It's obvious Savalas was trying to fashion his own ONE FLEW OVER THE CUCKOO'S NEST with all the psych ward shenanigans and his attempt to be a "fun" version of Nurse Ratched, and work it into an ill-advised Hitchcockian setting, but adding to the confusion is an uncredited and then-unknown Priscilla Barnes replacing Johnson as Leslie for a few fleeting shots. Barnes was originally cast as Leslie before being replaced by Johnson at some point, but it's never quite clear why Barnes is still clearly visible in several shots, other than Savalas might've seen Luis Bunuel's THAT OBSCURE OBJECT OF DESIRE right before filming and thought the "two women alternating playing the same character" would be pretentious enough for him to be taken seriously, or (more likely) he just fucked up and left her in the movie. It's almost like a psychological thriller or maybe even a horror film is trying to break out with BEYOND REASON, but Savalas never pulls the film's seemingly random plot elements together. It's assembled in an almost stream-of-consciousness fashion, so much so that I'm not really sure if the twist ending really is a twist ending, with the end result possibly being a precursor to SHUTTER ISLAND but the climax is so confusingly presented that it's impossible to tell. To Savalas' credit, there's a few interesting shot compositions where it shows he might've been paying attention to directors like Mario Bava (LISA AND THE DEVIL) and Alberto De Martino (SCENES FROM A MURDER) during his early '70s Italian sojourn.

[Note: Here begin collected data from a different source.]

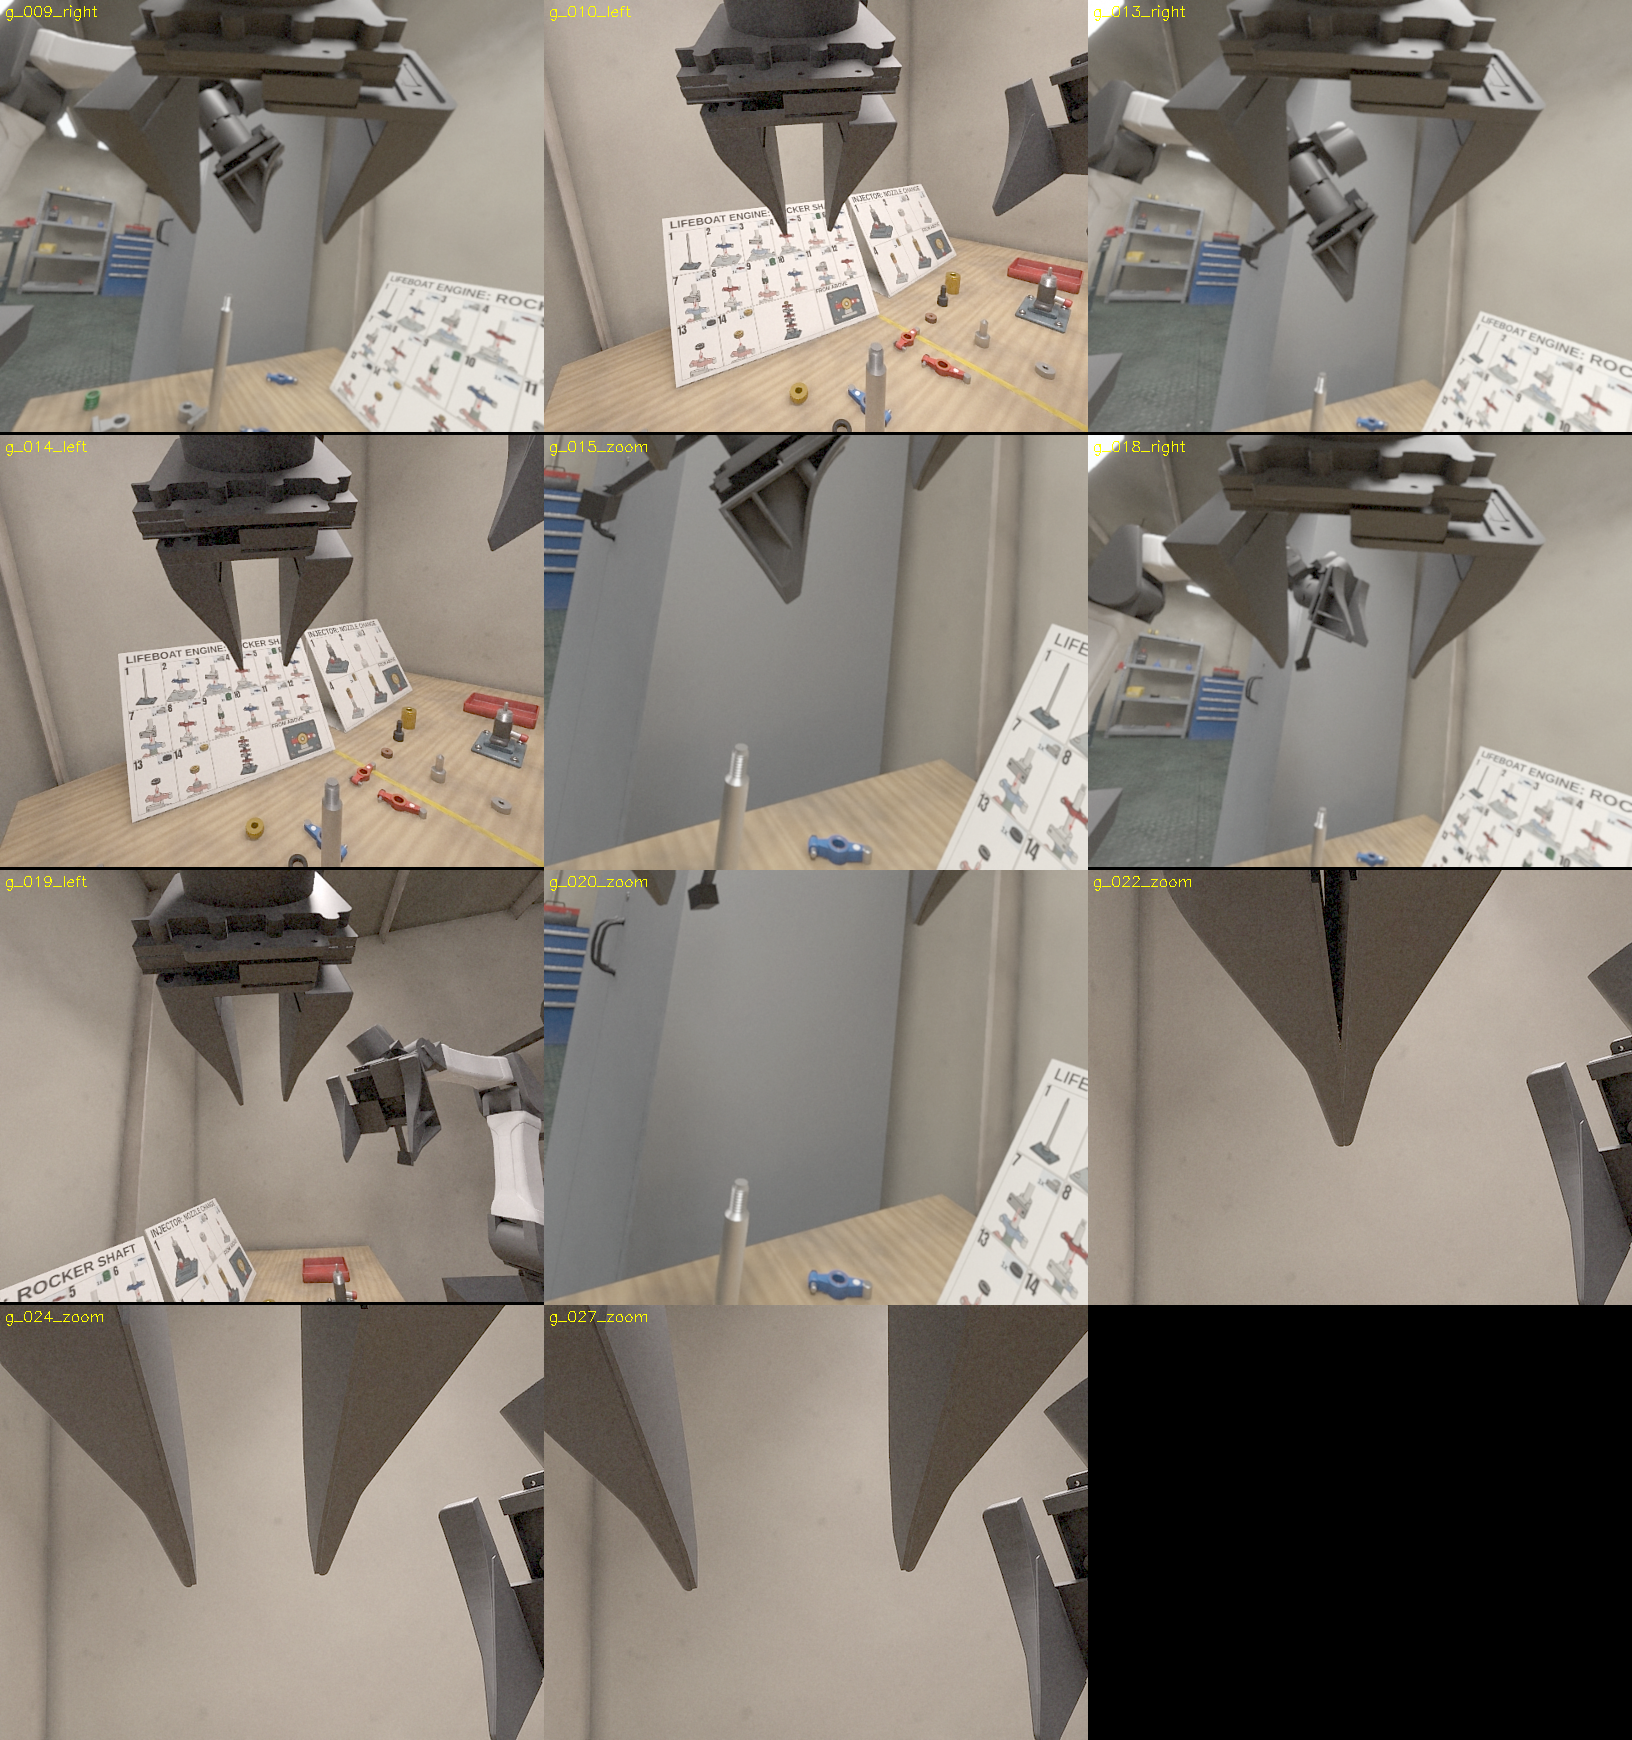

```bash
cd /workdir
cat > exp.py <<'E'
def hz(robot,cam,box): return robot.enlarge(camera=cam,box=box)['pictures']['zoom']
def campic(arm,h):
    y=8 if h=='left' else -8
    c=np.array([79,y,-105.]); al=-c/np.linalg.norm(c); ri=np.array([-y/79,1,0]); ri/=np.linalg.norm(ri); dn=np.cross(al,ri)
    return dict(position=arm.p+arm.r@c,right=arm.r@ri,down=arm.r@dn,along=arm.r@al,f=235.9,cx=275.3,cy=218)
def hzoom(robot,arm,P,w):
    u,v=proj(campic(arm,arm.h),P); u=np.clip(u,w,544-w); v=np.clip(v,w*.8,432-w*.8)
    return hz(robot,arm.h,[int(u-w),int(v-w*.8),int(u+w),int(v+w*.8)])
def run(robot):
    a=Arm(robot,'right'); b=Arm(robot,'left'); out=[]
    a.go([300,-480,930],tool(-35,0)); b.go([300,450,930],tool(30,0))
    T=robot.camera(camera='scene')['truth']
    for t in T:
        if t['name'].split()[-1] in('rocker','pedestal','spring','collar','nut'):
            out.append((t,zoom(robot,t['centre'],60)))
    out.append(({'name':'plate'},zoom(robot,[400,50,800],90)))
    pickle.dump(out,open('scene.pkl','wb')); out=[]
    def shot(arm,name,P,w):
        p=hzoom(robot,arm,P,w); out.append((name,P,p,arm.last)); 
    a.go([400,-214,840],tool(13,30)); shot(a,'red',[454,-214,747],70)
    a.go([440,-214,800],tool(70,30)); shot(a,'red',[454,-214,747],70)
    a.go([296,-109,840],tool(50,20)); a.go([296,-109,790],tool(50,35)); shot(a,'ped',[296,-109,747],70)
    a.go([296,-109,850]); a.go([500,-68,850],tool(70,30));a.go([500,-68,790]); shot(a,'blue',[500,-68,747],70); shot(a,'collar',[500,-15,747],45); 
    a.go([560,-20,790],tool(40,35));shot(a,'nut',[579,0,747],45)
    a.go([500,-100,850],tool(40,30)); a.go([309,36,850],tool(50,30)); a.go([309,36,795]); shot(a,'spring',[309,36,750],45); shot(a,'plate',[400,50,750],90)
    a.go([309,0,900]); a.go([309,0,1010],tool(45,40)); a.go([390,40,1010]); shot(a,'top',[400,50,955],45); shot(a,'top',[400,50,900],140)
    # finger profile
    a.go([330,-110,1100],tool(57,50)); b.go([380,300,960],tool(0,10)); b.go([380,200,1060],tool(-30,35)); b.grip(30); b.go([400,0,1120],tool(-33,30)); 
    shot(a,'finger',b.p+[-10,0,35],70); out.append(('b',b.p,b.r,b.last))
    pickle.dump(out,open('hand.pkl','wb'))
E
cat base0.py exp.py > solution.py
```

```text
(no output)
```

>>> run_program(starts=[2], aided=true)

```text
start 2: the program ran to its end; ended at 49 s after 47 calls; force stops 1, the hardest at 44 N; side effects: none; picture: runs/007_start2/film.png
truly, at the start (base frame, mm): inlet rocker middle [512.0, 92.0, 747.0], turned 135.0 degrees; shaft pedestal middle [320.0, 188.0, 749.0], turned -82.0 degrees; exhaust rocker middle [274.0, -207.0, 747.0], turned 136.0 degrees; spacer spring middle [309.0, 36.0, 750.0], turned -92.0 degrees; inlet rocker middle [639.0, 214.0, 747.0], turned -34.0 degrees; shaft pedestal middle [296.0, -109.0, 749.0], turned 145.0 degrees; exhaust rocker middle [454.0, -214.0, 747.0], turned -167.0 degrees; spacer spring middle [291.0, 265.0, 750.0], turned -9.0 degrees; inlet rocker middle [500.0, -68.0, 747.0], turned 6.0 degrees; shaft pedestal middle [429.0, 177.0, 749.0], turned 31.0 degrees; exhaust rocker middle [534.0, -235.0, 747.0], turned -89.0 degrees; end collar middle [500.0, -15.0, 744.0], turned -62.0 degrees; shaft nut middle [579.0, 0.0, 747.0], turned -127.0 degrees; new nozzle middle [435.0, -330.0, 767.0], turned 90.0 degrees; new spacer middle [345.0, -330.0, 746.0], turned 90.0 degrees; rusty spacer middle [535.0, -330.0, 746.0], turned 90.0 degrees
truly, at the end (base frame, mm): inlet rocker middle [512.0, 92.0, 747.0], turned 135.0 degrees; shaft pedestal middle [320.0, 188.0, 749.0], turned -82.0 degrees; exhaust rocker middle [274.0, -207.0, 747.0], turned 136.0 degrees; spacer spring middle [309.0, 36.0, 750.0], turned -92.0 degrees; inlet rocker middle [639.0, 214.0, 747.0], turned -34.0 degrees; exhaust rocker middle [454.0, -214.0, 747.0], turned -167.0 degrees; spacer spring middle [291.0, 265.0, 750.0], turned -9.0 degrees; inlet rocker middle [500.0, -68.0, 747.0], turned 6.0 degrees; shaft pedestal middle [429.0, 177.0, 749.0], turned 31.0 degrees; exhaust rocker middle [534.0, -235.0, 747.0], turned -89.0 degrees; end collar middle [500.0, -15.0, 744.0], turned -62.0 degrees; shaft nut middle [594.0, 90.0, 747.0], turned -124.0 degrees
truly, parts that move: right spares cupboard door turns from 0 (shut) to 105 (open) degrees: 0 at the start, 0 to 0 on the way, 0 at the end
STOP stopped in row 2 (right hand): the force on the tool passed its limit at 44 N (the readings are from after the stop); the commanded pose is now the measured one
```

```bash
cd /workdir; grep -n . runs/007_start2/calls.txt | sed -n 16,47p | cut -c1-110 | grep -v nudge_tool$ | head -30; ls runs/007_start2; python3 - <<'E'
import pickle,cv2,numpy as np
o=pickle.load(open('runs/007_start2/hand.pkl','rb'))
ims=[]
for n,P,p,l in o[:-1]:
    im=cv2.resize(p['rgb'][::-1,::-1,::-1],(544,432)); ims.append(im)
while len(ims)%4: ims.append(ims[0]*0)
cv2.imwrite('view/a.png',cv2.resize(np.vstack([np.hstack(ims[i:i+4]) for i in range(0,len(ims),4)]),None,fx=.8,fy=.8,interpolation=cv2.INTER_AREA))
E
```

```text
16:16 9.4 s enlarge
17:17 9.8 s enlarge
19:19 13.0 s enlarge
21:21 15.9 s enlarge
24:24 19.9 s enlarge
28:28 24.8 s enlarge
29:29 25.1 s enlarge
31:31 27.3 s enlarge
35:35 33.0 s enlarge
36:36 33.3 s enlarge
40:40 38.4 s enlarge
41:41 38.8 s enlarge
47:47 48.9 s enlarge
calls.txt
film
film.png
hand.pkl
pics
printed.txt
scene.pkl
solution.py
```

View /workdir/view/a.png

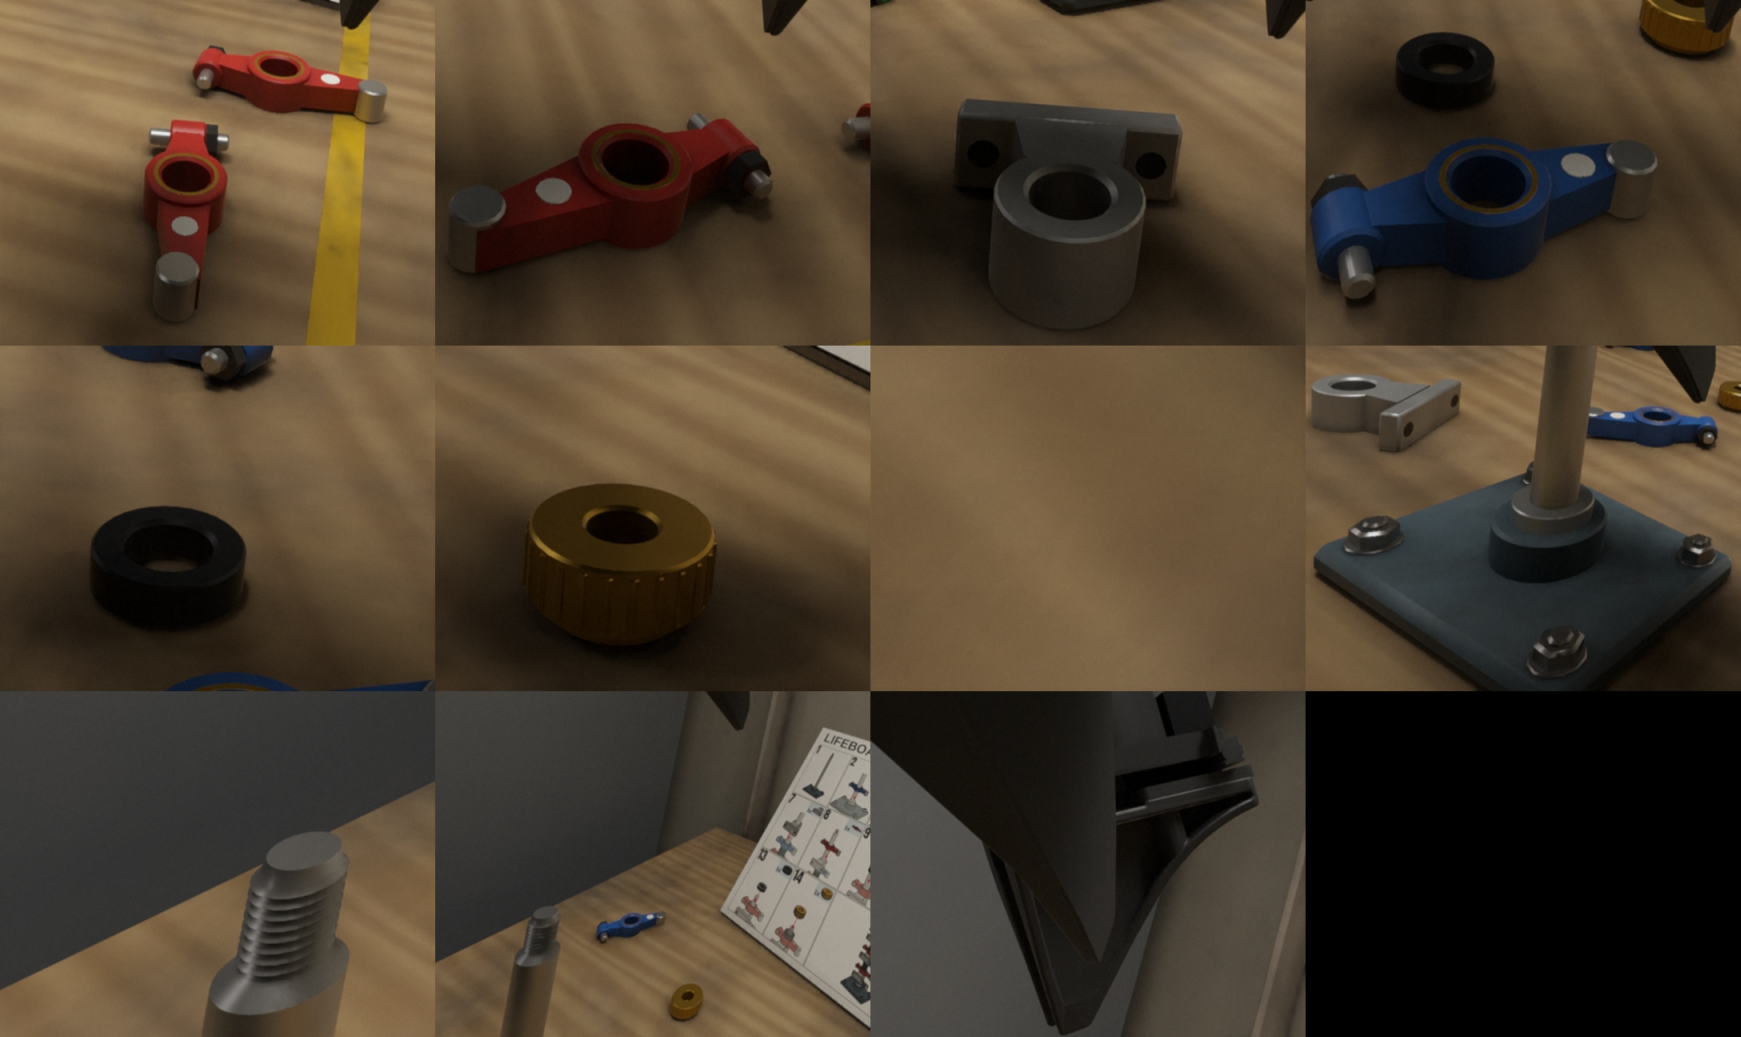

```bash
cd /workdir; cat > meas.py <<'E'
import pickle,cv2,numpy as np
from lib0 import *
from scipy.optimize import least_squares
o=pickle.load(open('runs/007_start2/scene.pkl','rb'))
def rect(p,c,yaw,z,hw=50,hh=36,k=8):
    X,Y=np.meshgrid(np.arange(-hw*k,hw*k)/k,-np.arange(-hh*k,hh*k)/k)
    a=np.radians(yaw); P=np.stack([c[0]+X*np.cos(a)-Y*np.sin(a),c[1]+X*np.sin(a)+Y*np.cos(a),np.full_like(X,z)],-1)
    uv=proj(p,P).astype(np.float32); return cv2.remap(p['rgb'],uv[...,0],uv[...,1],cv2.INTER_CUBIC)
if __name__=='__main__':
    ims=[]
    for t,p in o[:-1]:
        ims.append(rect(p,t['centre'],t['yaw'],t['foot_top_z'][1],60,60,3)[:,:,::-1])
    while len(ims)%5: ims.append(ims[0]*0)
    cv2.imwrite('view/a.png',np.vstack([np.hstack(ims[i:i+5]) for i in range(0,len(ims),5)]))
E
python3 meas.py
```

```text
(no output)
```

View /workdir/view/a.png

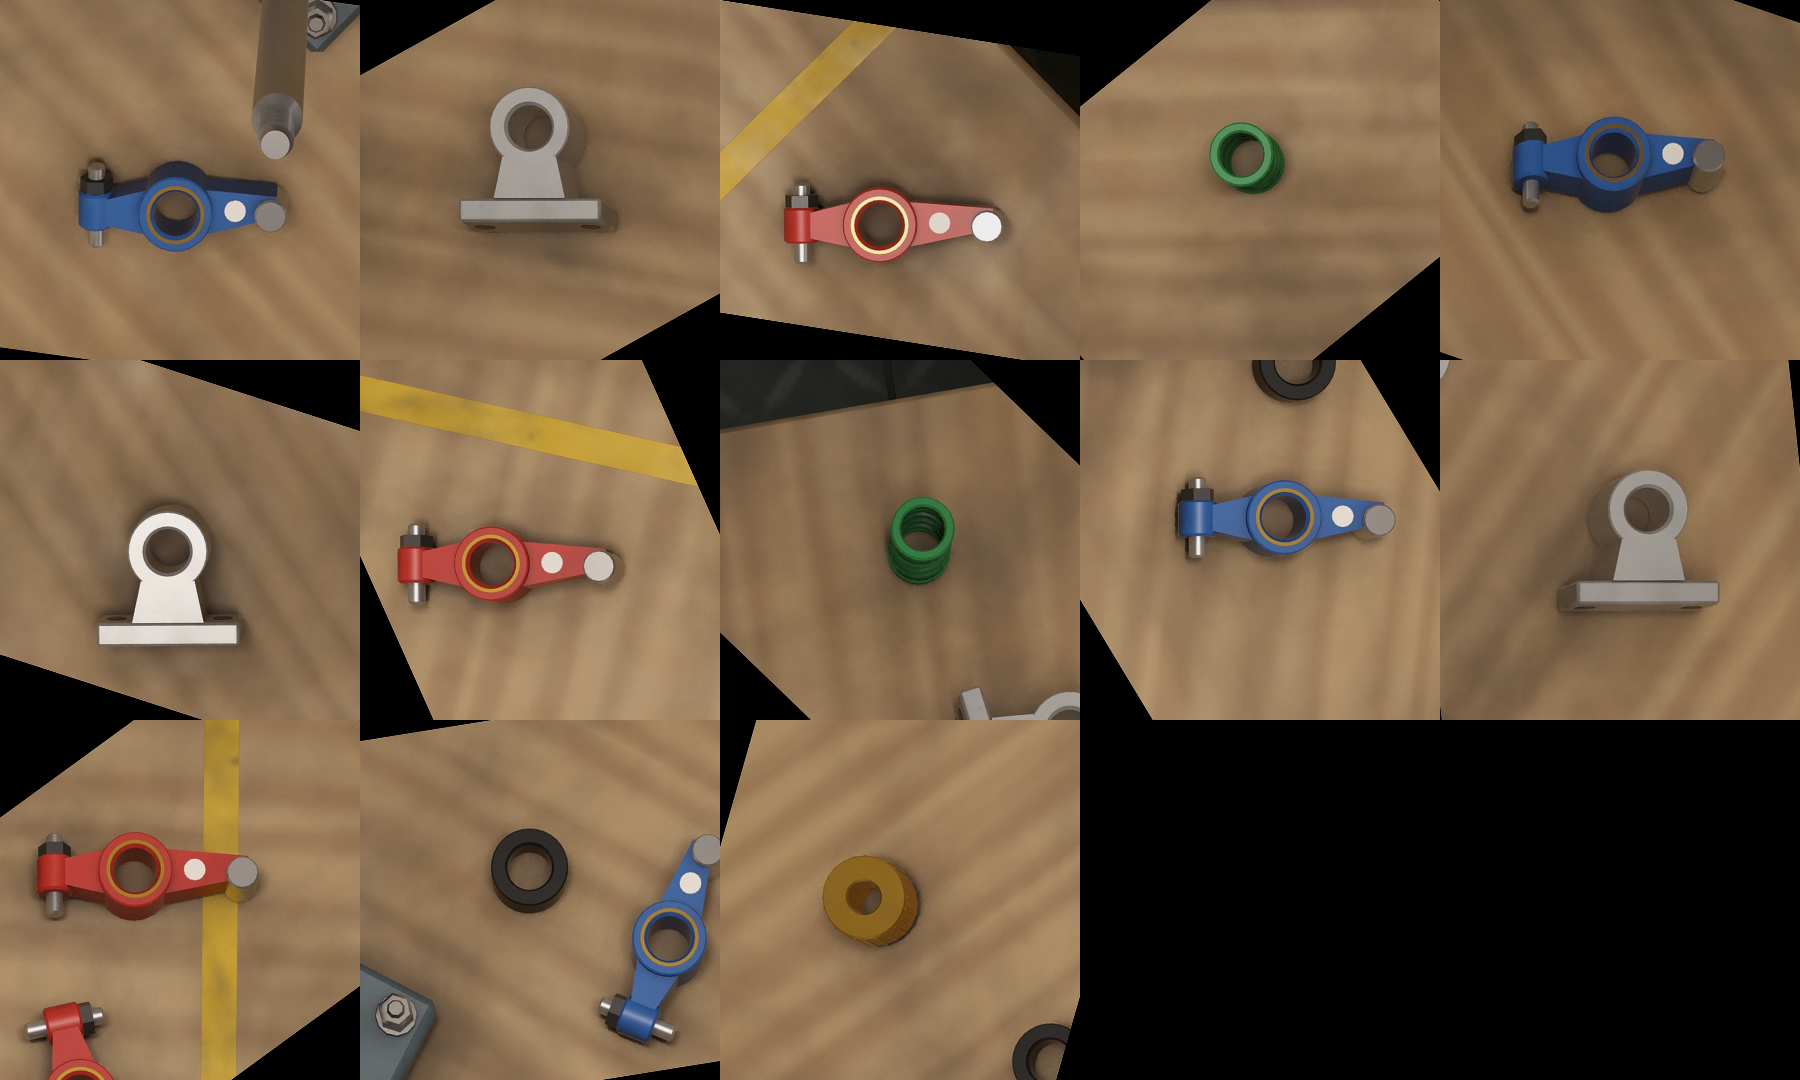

There's also one very striking dissolve from the guy diving off the roof to an eerie, atmospheric shot of Mati's colleague Vincent (Marvin Laird) walking in silhouette down a dimly lit corridor toward the camera, but beyond those fleeting moments of inspiration and style, BEYOND REASON is an almost unwatchable train wreck for about 87 of its 88 interminable minutes.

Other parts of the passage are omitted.